一、権利行使によって得られる利益が僅かなのに失われる損失が膨大な場合
二、権利行使の目的がそもそも利益ではなく他人の損失にある場合
三、自分のこれまでにした行動と矛盾した行動を取って他人に予測できない損害を与える場合

 などに分けられる。宇奈月温泉事件の場合は、概ね一の類型に該当するといってよかろう。


 もっとも、こうした権利濫用、信義誠実の原則をあまりにたくさん使うのは問題がある。権利濫用、信義誠実の原則はどうしても基準がはっきりしないし、原則である法律の条文を乱す。こうした条文は使い方によっては既にある法律をぶち壊すようなことさえ可能なのだ。いくら民事法だとはいえ、憲法違反でない限り国会が決めた法律を無にするような法律解釈はそうそう許されることではない
 例えば「時効」。特に他人への不法行為への時効など自分で不法行為をやっておいて逃げ回って時効を主張するなどそれ自体信義誠実違反とも思えるが、法律に規定がある(民法724条)し、それで時効を主張するのは信義誠実違反で認められないというのでは法律の条文の意味がなくなってしまう。国民が法律を知って自分の行動を律することも難しくなるし、裁判になったらなにを立証したらいいのかも難しくなる。

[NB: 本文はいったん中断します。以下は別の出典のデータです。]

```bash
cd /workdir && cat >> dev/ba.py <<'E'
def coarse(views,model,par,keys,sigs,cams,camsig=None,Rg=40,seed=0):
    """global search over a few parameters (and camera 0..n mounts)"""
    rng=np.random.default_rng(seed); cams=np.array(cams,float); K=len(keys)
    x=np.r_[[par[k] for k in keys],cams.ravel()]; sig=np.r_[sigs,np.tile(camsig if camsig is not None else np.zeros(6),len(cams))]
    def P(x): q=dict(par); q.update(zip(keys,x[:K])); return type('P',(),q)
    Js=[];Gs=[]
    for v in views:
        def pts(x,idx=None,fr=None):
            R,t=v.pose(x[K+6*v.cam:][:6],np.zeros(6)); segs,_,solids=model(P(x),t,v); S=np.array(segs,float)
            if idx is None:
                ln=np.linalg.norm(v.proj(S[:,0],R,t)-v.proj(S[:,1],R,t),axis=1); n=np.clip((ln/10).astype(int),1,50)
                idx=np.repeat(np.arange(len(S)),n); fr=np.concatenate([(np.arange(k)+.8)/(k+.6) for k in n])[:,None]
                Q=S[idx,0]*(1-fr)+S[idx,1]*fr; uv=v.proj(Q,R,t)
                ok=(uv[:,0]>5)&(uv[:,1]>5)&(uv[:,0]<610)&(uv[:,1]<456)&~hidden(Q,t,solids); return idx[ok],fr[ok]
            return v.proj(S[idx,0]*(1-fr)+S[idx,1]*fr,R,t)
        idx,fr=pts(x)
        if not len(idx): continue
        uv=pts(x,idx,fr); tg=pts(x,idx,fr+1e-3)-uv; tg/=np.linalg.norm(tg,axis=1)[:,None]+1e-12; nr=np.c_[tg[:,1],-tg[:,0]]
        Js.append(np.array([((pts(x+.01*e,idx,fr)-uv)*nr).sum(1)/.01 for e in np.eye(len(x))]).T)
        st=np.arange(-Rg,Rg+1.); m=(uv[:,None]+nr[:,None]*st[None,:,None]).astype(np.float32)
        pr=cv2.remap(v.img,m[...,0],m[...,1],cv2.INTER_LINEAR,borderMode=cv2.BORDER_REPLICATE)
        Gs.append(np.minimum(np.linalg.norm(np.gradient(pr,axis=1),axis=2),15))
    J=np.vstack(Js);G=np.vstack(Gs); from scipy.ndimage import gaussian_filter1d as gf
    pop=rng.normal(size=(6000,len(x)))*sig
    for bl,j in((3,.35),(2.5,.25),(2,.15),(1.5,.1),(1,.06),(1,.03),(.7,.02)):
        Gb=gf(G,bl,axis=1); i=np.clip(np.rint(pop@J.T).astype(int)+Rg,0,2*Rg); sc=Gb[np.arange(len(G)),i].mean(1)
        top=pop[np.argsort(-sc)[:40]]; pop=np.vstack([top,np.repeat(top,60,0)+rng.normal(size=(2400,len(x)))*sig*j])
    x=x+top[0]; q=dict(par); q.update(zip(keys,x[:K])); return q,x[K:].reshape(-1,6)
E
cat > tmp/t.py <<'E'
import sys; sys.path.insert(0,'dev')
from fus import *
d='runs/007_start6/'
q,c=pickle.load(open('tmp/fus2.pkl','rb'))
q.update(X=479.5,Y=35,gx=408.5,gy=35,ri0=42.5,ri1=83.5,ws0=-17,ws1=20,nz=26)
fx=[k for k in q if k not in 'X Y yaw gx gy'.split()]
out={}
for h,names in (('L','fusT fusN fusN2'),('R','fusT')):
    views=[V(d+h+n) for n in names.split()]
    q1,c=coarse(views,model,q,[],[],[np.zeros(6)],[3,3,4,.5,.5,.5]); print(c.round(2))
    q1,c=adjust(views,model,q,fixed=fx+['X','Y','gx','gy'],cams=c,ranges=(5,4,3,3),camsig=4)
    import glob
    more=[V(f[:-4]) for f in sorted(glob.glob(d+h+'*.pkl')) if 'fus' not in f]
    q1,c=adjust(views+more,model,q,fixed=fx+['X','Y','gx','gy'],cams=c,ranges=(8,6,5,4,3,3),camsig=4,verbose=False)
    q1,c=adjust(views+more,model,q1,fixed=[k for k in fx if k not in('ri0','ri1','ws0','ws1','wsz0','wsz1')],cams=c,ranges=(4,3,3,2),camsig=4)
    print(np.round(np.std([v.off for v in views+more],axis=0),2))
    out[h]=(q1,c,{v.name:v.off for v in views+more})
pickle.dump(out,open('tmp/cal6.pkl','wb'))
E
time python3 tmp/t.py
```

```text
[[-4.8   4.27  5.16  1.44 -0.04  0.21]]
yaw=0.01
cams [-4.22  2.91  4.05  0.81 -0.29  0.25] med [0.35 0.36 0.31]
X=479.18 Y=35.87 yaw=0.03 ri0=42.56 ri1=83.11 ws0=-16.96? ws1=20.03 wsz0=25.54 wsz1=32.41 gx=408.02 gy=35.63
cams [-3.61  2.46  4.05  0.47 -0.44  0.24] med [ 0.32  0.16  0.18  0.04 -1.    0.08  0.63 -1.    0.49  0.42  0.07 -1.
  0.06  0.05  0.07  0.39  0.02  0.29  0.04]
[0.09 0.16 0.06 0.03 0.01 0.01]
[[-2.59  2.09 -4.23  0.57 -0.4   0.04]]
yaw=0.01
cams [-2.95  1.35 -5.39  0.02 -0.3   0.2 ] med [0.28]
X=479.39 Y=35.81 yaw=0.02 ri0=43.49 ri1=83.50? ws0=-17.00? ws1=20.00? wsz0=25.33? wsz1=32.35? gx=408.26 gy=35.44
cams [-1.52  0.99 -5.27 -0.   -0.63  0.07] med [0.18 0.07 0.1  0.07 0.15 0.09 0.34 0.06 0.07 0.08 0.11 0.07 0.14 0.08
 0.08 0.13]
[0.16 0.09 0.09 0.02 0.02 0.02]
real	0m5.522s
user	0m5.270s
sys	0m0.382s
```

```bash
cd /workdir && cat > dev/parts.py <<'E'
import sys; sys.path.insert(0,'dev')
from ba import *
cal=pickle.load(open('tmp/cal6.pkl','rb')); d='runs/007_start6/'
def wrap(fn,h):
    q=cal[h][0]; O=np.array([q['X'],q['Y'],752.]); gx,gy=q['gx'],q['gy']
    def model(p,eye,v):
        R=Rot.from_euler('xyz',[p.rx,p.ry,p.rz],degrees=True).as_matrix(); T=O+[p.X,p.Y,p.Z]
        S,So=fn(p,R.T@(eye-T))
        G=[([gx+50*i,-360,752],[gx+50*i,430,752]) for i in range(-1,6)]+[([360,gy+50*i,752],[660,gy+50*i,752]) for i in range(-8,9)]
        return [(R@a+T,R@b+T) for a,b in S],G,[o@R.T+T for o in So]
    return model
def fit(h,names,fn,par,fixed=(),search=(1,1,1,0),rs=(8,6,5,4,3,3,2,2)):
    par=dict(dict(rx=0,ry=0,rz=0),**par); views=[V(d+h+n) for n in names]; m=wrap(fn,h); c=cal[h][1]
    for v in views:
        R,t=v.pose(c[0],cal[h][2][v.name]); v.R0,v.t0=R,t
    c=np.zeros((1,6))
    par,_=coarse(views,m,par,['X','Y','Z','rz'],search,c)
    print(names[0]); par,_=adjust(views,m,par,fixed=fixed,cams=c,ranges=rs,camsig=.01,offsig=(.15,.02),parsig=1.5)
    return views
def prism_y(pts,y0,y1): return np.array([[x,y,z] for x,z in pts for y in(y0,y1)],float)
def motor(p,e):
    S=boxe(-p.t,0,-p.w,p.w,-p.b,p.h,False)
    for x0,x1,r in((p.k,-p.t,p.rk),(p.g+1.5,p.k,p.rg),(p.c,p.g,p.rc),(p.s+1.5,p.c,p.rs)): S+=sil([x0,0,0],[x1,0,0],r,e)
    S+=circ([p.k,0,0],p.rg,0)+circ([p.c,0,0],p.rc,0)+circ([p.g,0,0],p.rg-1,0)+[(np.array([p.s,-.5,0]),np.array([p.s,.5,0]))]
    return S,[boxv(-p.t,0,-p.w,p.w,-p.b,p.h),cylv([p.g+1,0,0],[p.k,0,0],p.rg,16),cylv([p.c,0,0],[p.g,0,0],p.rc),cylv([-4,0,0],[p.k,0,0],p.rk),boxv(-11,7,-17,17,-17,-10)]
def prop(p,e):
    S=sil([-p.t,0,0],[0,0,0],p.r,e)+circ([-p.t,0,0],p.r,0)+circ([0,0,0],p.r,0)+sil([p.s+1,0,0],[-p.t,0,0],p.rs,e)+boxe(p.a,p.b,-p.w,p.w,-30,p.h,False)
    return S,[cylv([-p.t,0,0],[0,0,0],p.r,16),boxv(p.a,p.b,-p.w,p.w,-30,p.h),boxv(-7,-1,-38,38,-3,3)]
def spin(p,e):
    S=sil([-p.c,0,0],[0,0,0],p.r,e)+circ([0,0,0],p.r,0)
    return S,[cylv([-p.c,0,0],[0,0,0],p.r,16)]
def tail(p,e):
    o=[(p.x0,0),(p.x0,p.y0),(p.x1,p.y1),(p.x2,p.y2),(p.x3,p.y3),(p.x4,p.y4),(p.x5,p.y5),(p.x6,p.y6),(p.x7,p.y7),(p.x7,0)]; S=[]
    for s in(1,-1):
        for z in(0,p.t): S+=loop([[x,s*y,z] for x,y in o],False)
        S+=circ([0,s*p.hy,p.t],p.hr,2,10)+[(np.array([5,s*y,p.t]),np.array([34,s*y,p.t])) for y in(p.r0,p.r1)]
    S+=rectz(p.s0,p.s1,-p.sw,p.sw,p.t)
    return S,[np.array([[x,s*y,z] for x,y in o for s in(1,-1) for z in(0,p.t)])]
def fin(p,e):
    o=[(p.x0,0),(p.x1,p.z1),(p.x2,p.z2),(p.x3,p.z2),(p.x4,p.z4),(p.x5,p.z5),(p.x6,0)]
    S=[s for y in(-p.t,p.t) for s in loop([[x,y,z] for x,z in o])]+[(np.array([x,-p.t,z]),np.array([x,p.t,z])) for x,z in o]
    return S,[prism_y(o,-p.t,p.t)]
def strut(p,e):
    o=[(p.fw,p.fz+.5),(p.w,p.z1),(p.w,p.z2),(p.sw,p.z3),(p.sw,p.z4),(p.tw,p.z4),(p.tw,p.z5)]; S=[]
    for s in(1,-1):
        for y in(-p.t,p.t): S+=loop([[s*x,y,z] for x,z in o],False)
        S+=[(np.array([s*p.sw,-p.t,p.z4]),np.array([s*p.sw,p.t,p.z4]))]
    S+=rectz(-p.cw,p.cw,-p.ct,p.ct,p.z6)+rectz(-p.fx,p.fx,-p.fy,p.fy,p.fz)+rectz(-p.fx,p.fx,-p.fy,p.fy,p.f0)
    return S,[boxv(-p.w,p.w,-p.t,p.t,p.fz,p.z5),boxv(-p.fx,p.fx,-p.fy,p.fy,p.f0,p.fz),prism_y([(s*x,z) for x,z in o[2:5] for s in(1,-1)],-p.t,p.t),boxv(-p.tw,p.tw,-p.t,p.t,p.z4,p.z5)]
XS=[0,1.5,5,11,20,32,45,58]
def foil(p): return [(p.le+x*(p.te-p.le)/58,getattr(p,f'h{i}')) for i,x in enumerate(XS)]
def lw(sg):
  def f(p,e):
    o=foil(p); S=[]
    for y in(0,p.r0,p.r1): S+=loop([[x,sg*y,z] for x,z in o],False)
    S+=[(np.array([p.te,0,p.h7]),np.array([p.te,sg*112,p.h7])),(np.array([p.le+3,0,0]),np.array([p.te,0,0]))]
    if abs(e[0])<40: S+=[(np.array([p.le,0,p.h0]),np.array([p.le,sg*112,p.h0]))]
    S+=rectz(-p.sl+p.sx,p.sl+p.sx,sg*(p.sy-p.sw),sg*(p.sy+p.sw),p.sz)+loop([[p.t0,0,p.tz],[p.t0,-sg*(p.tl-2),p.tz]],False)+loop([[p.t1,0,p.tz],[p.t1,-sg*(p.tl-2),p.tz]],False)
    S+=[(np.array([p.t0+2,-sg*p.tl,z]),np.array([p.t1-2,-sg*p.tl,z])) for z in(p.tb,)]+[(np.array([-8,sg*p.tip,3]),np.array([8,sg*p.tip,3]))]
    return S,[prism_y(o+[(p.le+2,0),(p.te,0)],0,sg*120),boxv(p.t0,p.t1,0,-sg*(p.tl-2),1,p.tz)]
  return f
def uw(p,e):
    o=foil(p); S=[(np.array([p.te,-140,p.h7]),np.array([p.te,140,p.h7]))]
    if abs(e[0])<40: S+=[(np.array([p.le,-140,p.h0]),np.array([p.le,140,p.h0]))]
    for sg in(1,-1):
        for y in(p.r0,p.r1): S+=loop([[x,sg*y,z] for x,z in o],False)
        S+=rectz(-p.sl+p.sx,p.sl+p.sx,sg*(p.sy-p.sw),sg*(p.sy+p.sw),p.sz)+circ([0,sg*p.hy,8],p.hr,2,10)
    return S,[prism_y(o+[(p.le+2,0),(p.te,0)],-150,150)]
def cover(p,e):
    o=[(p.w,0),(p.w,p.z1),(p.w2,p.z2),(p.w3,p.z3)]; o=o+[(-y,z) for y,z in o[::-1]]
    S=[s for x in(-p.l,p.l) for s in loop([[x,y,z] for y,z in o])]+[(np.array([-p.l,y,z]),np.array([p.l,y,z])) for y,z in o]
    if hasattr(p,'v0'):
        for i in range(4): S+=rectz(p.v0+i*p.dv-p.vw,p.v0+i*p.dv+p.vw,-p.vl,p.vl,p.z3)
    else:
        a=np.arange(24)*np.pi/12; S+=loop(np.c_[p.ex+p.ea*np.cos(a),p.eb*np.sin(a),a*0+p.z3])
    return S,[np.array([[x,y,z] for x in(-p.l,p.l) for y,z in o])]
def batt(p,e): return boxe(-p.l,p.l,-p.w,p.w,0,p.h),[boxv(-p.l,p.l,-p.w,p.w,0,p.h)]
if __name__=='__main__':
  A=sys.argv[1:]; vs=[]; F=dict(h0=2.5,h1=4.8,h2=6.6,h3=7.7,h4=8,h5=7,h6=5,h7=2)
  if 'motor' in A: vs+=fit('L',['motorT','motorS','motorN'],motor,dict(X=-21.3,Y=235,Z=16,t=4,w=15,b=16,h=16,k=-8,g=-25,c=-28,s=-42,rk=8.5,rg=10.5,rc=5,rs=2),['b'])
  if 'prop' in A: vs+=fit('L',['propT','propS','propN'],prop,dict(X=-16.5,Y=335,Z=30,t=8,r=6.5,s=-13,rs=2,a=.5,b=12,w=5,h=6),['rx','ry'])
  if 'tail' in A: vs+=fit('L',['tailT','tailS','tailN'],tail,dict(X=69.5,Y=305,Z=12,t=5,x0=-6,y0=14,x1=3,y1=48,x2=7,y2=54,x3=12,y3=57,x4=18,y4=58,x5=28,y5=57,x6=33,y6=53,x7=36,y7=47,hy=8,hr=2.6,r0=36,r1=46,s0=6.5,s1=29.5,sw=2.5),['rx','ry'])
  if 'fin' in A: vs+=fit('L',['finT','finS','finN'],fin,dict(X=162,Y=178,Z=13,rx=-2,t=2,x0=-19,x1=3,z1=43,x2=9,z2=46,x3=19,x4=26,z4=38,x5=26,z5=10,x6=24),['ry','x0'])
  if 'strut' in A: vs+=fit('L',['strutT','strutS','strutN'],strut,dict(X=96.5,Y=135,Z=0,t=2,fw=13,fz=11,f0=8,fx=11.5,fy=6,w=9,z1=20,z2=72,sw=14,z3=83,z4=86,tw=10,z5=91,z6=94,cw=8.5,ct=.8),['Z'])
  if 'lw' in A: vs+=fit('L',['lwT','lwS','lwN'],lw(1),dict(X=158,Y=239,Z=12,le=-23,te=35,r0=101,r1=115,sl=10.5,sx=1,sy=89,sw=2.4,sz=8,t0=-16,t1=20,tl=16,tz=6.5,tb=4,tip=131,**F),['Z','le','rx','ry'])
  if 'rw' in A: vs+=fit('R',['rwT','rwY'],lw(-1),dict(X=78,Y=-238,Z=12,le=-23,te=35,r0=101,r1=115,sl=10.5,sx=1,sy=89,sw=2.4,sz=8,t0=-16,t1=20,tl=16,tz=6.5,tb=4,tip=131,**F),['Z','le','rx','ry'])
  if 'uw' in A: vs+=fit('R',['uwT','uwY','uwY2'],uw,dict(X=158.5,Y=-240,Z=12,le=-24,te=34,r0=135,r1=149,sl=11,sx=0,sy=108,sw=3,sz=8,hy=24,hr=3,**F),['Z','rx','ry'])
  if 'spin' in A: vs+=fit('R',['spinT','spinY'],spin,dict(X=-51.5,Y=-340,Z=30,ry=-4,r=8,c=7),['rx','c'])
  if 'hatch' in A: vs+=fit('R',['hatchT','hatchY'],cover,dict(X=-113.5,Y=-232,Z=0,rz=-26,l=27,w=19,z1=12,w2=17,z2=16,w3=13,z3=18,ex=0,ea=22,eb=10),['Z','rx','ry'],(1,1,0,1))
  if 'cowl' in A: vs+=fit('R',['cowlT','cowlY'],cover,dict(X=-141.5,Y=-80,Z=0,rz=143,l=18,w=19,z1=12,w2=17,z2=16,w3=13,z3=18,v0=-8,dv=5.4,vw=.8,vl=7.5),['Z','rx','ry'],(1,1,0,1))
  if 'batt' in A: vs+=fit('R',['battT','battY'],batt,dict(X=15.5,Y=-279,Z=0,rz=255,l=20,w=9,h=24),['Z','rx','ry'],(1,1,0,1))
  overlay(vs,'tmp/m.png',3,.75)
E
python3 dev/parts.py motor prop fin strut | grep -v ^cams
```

 実際のところ他の法律の条文の解釈で何とかなるときは使わないし、ちょっとやそっと不公平だなあ、かわいそうだなあと言うだけではなかなかこうした条文は使えないのだ。



 民事裁判にも思わずえーっ!!と言いたくなるような判断はある。そして、民事裁判にもこうした「非常階段」は用意されている。
 しかし非常階段を普通の階段のように使ってはいけませんよ、と言うのが今日のお話でした。

 ちゃんちゃん。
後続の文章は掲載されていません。